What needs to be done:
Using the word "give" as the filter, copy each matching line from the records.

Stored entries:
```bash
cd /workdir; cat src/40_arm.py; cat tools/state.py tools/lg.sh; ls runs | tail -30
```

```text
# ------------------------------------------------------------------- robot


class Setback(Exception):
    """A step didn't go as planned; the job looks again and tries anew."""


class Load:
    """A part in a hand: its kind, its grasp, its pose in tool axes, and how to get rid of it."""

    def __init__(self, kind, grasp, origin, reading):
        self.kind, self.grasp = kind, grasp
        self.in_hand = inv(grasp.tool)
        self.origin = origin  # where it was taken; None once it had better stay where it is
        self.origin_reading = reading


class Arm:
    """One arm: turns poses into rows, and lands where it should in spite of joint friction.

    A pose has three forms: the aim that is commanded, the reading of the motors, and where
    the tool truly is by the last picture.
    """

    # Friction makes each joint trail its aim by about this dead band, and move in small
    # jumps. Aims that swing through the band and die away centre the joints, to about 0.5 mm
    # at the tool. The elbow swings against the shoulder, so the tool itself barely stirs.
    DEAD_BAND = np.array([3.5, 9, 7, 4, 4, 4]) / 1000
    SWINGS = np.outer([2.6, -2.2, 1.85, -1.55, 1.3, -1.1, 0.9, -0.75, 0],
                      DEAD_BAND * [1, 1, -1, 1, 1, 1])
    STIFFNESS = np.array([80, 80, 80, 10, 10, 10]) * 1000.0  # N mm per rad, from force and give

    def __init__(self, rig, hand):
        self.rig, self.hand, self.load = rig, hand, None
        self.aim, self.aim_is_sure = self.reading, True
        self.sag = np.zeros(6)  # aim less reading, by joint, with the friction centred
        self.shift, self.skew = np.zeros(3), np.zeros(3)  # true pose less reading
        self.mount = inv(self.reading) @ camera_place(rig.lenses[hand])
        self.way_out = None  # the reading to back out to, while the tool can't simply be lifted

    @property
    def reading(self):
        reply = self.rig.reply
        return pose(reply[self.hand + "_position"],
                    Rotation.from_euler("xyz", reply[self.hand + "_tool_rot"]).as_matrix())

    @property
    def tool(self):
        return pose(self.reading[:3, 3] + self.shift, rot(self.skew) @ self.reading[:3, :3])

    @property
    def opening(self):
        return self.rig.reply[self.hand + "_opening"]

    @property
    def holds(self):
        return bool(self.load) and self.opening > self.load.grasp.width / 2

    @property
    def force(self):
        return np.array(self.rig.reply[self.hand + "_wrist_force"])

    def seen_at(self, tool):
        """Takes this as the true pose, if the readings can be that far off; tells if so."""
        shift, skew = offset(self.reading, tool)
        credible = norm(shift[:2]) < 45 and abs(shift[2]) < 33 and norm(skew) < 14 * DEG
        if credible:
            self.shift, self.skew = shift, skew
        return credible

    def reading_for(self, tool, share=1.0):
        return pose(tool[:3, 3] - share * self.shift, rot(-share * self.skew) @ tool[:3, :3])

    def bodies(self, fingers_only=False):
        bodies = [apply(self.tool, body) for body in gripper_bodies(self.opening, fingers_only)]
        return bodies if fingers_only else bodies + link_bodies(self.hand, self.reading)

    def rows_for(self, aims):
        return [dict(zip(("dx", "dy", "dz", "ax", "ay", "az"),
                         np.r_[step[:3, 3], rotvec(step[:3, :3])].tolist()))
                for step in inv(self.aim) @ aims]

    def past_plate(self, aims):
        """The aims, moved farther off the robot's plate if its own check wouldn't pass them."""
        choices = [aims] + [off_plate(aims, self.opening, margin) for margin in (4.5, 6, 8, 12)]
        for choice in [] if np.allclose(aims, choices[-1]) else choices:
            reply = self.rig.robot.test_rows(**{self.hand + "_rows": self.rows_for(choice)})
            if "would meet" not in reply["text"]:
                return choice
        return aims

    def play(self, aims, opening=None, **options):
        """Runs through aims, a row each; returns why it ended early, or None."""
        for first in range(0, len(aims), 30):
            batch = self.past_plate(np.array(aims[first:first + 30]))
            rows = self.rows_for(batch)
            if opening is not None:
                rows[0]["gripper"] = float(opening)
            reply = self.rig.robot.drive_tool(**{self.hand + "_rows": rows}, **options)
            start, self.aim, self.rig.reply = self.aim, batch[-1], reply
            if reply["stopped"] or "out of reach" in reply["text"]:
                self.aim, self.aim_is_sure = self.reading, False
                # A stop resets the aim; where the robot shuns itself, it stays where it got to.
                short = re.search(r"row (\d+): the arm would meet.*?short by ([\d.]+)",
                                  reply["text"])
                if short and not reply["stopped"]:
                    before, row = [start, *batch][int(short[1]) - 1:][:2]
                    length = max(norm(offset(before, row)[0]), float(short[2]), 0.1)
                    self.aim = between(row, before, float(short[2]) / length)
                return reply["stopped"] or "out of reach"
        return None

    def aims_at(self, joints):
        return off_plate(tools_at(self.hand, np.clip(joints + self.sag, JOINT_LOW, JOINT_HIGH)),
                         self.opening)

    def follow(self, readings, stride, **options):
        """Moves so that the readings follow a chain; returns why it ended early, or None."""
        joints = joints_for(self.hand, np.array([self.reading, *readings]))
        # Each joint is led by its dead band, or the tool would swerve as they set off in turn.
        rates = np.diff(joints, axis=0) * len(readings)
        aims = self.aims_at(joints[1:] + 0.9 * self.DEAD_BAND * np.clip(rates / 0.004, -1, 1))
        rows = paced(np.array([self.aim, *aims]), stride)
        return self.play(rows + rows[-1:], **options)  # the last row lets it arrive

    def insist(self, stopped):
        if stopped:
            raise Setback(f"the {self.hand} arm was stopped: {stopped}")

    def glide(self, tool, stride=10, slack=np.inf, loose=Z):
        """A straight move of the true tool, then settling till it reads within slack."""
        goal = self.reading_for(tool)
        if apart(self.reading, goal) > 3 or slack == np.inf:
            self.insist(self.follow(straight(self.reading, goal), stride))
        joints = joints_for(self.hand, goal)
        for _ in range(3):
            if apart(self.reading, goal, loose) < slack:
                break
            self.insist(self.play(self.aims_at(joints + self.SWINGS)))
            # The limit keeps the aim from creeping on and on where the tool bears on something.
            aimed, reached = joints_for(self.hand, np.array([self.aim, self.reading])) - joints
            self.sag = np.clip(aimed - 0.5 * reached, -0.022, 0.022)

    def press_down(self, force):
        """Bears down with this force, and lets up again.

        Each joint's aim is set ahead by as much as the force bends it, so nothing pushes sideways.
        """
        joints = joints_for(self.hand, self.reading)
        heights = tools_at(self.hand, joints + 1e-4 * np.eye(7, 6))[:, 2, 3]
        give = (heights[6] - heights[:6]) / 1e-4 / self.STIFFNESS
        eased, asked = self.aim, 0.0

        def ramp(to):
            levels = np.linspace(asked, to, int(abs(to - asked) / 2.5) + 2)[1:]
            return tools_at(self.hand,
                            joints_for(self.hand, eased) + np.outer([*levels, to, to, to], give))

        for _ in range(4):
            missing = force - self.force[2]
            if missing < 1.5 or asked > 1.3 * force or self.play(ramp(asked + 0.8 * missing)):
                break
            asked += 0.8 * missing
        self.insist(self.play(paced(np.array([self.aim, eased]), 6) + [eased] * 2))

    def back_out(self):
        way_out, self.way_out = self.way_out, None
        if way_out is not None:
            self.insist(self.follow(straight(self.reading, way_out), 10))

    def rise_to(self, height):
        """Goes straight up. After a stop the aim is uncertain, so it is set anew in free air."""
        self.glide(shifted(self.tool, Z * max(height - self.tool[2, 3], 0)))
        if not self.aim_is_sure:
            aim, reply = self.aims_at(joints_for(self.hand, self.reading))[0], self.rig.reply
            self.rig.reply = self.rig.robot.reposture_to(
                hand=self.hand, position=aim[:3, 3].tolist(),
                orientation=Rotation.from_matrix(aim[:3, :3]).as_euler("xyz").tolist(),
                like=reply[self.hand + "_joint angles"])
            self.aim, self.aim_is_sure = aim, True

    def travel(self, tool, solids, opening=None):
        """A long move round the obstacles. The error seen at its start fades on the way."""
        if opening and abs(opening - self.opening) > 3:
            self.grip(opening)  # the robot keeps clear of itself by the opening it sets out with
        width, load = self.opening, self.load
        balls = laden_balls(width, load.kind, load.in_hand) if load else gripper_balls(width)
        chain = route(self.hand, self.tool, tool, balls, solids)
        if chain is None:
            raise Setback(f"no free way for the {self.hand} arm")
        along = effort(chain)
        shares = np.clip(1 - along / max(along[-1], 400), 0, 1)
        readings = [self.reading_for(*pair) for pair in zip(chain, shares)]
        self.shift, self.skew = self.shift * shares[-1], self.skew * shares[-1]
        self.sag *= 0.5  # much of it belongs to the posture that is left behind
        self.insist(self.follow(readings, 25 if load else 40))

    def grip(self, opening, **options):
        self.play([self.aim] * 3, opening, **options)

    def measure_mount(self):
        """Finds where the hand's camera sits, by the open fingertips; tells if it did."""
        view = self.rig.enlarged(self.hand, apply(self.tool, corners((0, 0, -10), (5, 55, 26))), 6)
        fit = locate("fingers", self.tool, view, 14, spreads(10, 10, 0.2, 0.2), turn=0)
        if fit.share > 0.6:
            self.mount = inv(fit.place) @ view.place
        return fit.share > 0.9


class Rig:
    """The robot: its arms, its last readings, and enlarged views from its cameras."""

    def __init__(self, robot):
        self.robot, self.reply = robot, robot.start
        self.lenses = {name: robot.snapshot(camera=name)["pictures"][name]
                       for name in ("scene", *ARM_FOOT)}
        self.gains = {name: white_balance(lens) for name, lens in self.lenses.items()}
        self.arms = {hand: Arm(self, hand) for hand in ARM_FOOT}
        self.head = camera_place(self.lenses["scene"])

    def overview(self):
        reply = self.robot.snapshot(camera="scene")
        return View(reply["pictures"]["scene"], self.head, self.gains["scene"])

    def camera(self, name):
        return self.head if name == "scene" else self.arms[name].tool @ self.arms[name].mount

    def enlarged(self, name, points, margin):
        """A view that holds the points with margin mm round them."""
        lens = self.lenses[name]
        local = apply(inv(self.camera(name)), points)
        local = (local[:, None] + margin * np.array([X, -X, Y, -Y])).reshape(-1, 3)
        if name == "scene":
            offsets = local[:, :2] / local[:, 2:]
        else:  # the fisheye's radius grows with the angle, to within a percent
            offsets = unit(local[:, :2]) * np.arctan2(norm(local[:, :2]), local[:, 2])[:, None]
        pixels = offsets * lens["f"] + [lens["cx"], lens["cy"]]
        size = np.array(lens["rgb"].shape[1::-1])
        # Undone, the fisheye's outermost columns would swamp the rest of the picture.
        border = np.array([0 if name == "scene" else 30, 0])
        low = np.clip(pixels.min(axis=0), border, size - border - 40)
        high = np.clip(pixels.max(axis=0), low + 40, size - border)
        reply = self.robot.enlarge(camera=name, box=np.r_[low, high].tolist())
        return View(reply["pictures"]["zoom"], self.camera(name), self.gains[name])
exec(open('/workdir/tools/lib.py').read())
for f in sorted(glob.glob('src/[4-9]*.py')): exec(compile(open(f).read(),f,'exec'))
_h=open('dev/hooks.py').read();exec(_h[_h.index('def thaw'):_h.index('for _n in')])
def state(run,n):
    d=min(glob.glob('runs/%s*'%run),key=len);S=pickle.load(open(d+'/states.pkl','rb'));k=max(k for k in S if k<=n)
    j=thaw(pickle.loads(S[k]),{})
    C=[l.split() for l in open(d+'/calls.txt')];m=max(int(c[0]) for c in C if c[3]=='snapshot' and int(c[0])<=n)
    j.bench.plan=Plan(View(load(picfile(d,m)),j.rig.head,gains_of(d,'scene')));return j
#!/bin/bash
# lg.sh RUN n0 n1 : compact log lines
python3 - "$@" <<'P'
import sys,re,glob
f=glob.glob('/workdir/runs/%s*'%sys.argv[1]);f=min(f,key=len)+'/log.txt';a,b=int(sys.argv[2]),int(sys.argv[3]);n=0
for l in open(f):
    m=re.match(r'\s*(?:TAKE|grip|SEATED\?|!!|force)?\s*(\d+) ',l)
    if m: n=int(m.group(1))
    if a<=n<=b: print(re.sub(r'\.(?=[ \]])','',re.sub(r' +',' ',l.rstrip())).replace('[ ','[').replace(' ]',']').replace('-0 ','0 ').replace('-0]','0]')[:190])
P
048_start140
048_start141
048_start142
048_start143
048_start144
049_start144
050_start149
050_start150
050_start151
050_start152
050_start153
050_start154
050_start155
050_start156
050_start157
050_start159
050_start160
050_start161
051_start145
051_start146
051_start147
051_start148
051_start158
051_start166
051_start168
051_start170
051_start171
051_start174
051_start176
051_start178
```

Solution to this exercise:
    STIFFNESS = np.array([80, 80, 80, 10, 10, 10]) * 1000.0  # N mm per rad, from force and give
        give = (heights[6] - heights[:6]) / 1e-4 / self.STIFFNESS
                            joints_for(self.hand, eased) + np.outer([*levels, to, to, to], give))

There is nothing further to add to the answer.